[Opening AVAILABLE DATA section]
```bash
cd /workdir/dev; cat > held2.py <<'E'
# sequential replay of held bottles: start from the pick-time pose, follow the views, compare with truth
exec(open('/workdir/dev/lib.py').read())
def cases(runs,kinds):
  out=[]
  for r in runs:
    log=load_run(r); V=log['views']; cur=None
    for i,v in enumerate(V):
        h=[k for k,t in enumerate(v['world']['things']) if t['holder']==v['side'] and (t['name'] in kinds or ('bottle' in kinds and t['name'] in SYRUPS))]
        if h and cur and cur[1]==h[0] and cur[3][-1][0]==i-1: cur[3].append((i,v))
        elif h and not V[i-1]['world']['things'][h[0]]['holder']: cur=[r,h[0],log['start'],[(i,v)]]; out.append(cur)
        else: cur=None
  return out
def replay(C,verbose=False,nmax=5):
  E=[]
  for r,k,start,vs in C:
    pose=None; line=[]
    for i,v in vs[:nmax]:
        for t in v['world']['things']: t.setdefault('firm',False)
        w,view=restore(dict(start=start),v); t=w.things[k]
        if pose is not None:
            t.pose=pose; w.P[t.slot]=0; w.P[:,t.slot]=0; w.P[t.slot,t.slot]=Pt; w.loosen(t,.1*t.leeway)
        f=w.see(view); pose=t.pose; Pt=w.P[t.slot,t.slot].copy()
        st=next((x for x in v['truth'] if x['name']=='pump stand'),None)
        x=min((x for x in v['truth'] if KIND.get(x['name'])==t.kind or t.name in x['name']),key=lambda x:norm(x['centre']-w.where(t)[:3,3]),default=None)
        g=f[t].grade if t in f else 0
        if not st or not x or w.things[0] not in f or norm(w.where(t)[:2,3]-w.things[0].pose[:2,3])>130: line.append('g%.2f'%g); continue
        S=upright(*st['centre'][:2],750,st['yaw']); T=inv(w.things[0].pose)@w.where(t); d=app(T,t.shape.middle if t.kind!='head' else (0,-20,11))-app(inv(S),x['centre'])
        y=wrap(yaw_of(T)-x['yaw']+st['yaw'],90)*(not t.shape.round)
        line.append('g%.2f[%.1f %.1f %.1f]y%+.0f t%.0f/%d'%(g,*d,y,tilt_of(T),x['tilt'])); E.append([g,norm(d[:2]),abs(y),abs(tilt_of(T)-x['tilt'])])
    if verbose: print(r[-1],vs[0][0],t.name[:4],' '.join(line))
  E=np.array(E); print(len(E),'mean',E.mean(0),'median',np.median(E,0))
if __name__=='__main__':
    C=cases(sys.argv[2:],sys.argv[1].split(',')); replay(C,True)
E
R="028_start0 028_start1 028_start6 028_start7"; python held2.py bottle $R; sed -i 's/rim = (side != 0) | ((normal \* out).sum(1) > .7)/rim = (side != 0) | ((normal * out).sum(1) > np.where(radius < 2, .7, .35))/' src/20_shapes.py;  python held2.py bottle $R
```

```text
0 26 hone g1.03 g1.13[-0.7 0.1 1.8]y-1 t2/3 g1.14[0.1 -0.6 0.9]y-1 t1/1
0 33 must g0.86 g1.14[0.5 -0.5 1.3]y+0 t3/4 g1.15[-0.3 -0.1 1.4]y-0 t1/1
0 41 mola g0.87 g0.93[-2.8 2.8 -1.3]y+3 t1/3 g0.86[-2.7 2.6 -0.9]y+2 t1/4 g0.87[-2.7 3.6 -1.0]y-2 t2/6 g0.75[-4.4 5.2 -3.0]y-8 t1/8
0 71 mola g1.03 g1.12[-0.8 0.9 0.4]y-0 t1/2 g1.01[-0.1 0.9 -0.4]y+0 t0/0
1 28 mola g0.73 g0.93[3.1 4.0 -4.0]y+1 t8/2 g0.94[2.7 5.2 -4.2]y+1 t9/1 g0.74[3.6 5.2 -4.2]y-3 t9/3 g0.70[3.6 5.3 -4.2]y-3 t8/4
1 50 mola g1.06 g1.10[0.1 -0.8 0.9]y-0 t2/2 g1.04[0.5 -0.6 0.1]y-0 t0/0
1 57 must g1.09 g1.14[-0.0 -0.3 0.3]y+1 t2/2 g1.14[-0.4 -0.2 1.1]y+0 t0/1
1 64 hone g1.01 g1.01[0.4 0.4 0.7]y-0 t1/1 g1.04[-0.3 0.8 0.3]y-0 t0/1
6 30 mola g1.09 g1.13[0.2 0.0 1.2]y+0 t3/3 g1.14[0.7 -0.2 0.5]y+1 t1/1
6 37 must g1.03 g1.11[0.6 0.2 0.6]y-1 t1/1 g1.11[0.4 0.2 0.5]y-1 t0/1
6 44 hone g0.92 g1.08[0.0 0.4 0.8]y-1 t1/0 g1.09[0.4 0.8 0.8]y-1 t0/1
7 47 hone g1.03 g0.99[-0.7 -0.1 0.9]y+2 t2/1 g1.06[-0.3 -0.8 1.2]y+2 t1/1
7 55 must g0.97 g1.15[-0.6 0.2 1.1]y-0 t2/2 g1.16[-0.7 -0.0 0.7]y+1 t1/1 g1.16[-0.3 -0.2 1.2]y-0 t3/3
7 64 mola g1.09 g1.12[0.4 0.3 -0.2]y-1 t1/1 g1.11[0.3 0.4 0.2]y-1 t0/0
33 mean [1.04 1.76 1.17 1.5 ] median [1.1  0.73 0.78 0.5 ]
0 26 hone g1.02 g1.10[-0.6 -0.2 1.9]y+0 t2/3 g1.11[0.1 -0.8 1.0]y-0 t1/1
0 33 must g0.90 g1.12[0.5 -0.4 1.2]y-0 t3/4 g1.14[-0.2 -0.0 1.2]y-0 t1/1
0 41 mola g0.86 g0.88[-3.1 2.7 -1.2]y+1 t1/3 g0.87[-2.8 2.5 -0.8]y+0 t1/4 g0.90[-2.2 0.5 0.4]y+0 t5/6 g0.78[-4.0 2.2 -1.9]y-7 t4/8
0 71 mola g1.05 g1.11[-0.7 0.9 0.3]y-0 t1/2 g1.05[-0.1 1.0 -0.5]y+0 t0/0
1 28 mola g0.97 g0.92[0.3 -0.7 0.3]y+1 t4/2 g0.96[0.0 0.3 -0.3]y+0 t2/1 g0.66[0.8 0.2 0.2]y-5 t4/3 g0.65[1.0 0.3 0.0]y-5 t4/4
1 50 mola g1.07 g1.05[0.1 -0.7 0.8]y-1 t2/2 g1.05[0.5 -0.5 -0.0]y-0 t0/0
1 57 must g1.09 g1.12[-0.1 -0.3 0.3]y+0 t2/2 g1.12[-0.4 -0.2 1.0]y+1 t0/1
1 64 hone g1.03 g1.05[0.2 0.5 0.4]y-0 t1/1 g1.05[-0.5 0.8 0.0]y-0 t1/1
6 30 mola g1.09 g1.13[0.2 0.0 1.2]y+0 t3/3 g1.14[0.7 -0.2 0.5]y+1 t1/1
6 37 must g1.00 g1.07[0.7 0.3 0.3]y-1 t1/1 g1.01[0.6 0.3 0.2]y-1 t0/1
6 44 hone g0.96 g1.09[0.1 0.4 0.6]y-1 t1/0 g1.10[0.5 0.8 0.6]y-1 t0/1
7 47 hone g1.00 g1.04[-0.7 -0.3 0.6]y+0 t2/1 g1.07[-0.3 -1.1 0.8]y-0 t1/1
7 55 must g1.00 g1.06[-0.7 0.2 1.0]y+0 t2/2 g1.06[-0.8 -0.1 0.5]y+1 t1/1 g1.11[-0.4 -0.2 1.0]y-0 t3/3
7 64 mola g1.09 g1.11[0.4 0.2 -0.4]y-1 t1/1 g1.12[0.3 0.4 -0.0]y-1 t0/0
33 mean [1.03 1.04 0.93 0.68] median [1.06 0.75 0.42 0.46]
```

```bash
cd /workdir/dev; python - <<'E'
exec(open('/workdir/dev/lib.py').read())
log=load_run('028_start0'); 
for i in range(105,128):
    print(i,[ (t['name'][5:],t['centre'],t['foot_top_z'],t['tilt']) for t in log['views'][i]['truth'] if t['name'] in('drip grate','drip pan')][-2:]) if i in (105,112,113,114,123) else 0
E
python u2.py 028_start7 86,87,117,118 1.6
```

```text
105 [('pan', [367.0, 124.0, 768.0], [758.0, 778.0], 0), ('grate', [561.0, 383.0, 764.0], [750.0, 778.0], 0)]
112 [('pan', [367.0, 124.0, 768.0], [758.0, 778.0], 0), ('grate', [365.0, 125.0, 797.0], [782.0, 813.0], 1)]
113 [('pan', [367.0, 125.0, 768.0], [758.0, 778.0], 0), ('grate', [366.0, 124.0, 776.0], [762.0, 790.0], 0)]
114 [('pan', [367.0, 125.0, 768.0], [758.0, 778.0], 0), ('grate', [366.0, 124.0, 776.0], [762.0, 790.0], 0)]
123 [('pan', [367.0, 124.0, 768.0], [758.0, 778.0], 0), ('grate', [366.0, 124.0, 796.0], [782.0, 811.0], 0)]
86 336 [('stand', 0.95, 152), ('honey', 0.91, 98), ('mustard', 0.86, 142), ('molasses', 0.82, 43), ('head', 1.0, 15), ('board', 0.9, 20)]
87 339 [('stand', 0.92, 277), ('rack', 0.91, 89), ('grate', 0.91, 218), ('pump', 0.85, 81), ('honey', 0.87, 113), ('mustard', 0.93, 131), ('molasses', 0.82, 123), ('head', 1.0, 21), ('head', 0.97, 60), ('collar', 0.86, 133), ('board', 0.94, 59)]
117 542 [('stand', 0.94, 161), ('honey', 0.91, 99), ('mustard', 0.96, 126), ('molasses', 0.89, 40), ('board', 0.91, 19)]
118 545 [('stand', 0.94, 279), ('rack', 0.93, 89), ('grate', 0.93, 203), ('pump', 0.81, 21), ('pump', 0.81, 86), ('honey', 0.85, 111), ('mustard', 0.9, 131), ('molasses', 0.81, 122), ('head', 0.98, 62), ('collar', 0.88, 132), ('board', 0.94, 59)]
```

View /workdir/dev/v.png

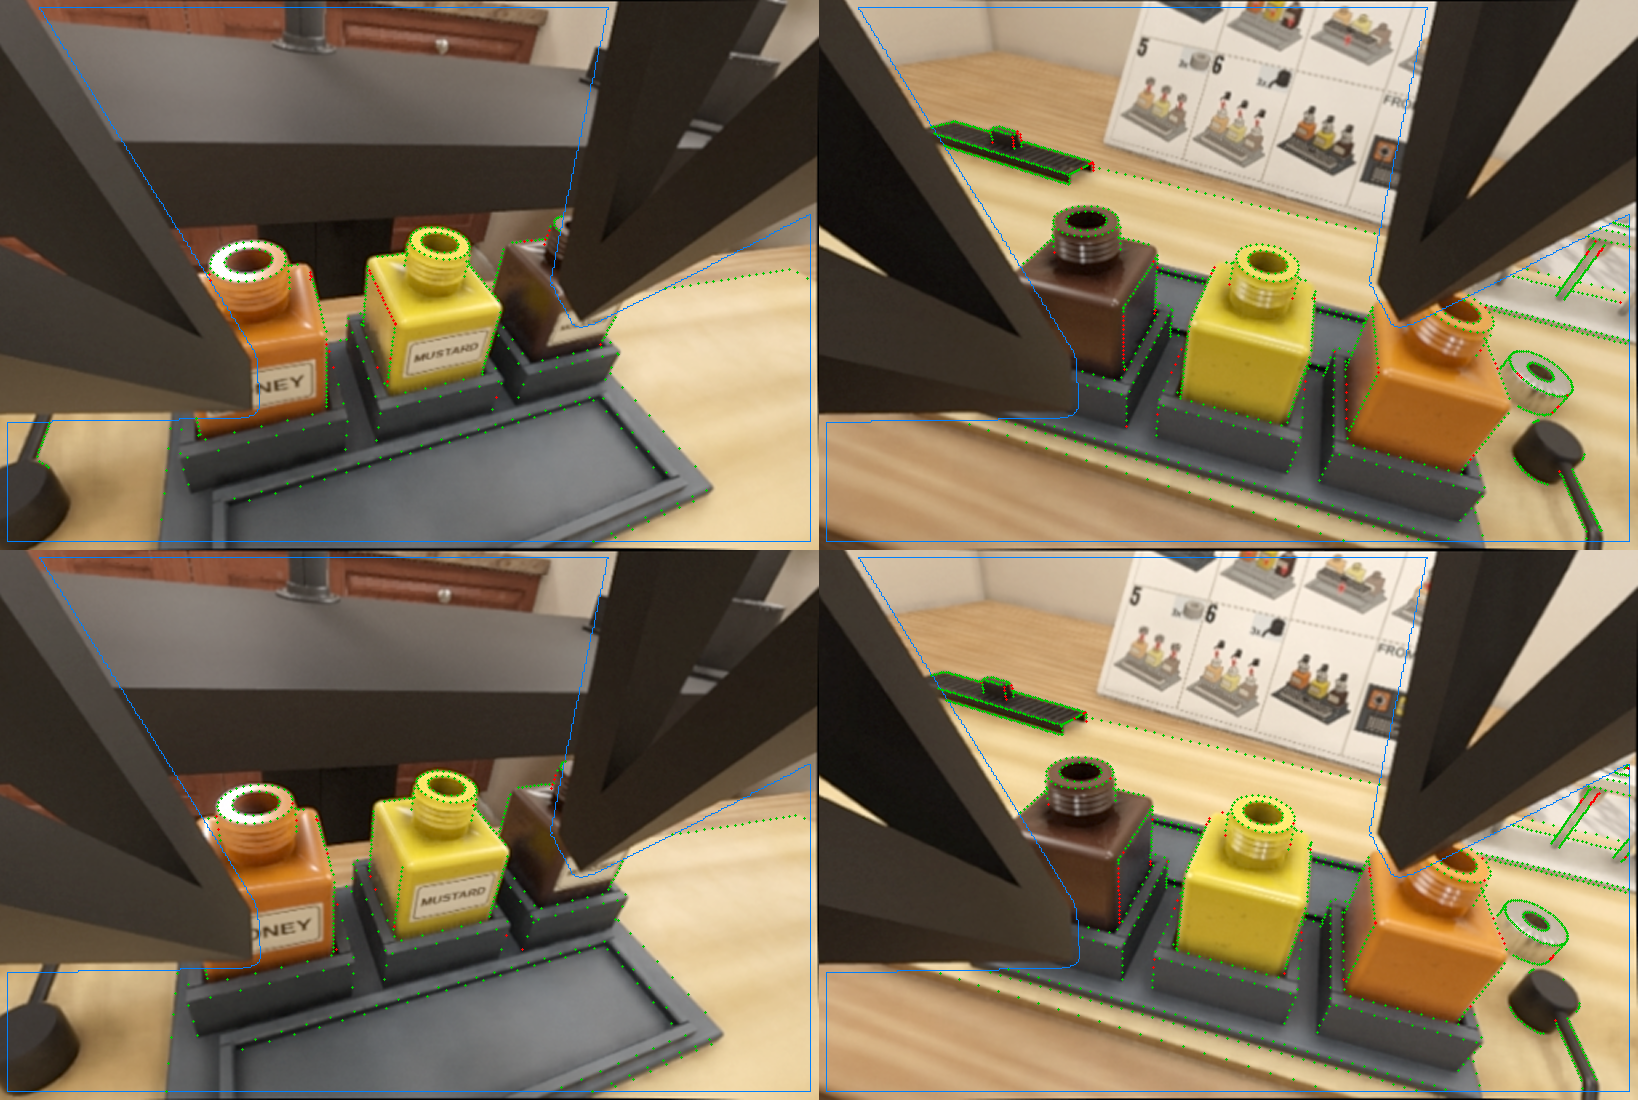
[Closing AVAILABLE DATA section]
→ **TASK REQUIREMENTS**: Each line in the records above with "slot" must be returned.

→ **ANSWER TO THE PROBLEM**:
            t.pose=pose; w.P[t.slot]=0; w.P[:,t.slot]=0; w.P[t.slot,t.slot]=Pt; w.loosen(t,.1*t.leeway)
        f=w.see(view); pose=t.pose; Pt=w.P[t.slot,t.slot].copy()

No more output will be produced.